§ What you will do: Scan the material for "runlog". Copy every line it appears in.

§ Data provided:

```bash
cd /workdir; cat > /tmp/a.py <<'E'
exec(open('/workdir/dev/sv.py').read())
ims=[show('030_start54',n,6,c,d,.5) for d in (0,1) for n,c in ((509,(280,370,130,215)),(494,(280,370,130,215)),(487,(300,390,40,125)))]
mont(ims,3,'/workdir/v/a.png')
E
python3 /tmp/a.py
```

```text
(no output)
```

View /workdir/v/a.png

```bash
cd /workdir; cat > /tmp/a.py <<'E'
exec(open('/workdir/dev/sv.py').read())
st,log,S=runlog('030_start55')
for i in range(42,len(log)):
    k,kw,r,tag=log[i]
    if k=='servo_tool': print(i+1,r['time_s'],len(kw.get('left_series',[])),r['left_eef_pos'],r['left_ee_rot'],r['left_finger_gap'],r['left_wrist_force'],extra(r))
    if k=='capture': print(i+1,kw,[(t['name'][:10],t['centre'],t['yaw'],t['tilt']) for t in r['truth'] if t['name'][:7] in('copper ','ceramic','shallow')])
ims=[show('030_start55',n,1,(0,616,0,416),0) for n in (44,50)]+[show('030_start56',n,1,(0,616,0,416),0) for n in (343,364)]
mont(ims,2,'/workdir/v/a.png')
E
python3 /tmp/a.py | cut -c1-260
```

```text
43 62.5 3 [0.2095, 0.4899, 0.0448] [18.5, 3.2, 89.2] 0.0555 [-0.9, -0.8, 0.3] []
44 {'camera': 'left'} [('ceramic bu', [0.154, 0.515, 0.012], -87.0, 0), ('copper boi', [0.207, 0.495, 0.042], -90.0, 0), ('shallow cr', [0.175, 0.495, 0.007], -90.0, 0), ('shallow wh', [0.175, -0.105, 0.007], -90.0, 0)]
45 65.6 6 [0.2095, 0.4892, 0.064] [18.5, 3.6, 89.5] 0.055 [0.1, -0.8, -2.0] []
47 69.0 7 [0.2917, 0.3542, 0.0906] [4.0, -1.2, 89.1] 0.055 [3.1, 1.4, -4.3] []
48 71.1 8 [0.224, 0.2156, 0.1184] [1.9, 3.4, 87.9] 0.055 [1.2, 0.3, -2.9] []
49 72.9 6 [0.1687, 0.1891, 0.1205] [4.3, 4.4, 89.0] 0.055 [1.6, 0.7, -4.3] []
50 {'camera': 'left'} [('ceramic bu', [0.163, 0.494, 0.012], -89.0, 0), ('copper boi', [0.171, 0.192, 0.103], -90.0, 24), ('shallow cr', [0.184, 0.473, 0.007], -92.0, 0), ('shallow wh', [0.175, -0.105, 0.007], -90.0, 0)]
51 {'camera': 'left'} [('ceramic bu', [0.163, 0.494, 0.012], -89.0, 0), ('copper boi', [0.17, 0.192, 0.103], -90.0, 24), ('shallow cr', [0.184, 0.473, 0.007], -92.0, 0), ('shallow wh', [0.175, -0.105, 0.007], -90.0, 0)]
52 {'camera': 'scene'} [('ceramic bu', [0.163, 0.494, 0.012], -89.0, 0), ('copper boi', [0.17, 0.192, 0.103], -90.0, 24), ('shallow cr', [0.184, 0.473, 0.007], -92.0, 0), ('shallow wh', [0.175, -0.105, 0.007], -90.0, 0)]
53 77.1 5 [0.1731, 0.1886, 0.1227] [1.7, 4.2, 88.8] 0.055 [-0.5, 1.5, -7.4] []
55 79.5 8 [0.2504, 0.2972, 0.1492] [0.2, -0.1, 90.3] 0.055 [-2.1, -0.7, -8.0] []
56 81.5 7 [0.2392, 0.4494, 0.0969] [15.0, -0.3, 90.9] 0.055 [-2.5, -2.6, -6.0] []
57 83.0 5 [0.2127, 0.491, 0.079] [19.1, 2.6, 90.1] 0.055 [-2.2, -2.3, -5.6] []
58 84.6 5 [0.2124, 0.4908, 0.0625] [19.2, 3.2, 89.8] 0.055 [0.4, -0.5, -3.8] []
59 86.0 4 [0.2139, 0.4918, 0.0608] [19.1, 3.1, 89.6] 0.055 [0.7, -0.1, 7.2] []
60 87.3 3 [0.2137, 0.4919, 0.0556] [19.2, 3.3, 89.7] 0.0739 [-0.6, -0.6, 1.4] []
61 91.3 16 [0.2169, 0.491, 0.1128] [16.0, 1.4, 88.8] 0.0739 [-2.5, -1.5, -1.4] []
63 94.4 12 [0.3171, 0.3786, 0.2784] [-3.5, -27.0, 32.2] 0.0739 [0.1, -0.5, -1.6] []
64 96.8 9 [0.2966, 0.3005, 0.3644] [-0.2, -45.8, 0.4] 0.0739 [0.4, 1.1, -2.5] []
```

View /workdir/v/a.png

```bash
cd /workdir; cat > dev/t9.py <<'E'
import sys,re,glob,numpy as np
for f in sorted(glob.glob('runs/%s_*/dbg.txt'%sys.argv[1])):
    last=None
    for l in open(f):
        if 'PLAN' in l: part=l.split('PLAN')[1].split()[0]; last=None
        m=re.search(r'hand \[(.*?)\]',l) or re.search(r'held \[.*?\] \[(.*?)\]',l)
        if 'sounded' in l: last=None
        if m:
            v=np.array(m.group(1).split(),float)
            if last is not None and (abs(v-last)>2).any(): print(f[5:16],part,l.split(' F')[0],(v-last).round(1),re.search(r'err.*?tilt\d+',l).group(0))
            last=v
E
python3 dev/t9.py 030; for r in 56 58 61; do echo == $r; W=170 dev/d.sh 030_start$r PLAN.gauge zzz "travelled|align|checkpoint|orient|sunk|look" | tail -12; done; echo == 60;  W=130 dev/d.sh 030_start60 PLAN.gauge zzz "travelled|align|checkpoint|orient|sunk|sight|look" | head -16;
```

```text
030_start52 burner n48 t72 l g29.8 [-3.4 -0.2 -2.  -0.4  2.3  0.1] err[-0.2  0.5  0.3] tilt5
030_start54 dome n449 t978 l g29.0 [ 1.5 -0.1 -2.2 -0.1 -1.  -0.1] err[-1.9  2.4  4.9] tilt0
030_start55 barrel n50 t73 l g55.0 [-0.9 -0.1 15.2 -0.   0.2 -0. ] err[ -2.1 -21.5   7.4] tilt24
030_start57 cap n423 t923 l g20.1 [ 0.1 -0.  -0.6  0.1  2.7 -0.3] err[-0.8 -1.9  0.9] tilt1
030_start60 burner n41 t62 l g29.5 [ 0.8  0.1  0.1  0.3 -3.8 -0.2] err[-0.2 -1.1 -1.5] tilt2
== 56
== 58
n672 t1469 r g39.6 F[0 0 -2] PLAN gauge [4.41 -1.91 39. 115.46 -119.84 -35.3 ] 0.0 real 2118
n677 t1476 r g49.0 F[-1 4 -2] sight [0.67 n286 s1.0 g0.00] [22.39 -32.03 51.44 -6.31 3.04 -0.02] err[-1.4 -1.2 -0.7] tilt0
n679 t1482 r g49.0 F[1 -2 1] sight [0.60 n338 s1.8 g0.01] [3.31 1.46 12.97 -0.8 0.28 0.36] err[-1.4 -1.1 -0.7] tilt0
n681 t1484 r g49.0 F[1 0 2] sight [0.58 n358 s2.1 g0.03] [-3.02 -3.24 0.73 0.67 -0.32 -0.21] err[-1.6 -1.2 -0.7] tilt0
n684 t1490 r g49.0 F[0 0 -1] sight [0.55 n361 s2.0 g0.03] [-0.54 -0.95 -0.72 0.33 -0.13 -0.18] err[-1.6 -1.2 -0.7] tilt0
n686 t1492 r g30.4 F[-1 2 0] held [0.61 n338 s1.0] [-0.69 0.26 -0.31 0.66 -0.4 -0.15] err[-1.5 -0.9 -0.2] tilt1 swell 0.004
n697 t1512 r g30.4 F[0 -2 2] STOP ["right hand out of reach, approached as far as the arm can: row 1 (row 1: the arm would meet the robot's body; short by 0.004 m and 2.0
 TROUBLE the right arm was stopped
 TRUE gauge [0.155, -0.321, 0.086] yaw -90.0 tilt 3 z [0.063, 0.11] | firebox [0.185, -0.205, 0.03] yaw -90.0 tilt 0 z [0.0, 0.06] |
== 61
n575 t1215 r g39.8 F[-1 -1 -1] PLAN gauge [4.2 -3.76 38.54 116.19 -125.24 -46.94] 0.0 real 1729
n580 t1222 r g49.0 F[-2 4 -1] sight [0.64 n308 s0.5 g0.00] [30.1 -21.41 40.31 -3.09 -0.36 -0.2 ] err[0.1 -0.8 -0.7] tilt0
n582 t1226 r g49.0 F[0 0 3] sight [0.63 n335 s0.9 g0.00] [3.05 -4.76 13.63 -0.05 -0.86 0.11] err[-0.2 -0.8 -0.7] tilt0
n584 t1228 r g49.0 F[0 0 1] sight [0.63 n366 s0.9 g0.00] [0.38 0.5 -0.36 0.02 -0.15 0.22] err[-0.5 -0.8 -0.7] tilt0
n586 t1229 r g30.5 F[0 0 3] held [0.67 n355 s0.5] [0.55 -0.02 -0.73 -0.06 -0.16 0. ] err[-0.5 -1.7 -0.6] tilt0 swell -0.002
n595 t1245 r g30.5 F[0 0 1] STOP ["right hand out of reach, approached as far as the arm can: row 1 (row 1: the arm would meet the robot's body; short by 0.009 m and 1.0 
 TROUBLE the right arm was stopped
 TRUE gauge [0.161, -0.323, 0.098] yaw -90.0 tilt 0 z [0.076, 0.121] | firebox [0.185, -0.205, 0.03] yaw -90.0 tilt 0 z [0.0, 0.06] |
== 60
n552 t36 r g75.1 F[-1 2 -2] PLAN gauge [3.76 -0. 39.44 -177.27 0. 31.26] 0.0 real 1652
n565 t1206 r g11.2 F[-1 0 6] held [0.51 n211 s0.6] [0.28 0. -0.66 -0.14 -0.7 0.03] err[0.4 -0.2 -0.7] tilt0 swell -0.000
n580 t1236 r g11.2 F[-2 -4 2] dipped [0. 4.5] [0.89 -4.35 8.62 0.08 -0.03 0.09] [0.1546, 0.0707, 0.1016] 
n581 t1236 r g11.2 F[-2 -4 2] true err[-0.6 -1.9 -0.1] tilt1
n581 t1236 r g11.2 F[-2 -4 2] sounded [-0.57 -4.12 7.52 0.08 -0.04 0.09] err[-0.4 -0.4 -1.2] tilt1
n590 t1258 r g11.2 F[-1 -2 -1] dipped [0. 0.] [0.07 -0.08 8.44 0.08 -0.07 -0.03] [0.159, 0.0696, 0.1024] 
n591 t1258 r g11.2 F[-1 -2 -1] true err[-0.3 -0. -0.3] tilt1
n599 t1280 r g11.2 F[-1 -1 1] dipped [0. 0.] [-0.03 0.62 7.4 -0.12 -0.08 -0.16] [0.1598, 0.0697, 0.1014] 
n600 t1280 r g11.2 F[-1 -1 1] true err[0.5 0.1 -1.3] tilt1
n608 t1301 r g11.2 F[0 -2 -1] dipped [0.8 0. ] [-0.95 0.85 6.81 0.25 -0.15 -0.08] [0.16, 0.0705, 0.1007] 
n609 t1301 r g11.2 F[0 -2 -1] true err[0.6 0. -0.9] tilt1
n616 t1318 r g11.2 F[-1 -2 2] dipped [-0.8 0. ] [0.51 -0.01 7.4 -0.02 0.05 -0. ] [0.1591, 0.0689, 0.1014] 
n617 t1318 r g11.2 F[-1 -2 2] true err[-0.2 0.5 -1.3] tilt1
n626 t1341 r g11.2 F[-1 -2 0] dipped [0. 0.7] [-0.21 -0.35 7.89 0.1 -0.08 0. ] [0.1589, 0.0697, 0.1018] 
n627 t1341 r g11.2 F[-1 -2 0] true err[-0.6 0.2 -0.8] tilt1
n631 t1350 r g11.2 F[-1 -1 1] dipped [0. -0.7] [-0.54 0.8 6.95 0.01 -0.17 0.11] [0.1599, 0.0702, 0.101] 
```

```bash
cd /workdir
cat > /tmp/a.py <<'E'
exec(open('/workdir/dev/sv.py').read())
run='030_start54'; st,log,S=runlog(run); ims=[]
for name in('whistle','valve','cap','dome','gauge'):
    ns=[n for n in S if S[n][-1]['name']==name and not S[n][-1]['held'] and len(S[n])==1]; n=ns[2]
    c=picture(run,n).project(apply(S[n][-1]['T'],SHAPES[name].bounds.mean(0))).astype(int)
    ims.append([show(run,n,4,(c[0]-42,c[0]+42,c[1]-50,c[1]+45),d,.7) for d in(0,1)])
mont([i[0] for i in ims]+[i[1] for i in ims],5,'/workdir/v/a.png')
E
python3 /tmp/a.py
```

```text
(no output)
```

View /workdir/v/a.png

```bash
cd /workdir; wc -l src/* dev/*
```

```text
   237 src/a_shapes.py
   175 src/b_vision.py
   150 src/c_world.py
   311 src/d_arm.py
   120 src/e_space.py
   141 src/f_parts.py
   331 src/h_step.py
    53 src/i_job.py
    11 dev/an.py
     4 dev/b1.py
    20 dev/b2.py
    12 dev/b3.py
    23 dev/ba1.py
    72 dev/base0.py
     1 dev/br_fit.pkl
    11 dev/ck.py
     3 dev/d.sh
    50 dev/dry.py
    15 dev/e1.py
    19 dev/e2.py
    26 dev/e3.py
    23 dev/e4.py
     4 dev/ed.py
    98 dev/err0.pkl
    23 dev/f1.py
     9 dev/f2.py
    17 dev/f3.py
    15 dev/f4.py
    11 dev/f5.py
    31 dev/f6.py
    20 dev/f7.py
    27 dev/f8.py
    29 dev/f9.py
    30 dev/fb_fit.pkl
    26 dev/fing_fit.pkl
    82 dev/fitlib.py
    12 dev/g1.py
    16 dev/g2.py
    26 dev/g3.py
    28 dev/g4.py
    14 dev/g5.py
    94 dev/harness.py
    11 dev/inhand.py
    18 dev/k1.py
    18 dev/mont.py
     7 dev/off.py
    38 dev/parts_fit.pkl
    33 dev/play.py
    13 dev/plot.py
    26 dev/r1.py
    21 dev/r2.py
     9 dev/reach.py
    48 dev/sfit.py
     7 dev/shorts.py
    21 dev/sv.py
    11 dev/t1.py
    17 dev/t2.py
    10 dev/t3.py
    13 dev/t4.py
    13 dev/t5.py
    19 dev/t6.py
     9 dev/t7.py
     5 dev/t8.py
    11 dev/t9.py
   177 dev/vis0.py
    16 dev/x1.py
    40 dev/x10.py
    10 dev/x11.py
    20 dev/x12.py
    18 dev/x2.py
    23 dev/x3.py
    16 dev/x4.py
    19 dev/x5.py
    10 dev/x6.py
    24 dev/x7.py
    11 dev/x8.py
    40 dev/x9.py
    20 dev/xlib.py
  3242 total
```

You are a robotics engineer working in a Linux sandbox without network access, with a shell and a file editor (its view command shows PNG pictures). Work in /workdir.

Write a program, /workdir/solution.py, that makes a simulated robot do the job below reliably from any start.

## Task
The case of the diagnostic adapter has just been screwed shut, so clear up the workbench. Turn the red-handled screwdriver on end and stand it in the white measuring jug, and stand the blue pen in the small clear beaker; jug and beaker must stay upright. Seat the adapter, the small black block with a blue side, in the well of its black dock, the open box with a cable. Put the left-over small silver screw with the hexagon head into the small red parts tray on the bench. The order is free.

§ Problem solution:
st,log,S=runlog('030_start55')
run='030_start54'; st,log,S=runlog(run); ims=[]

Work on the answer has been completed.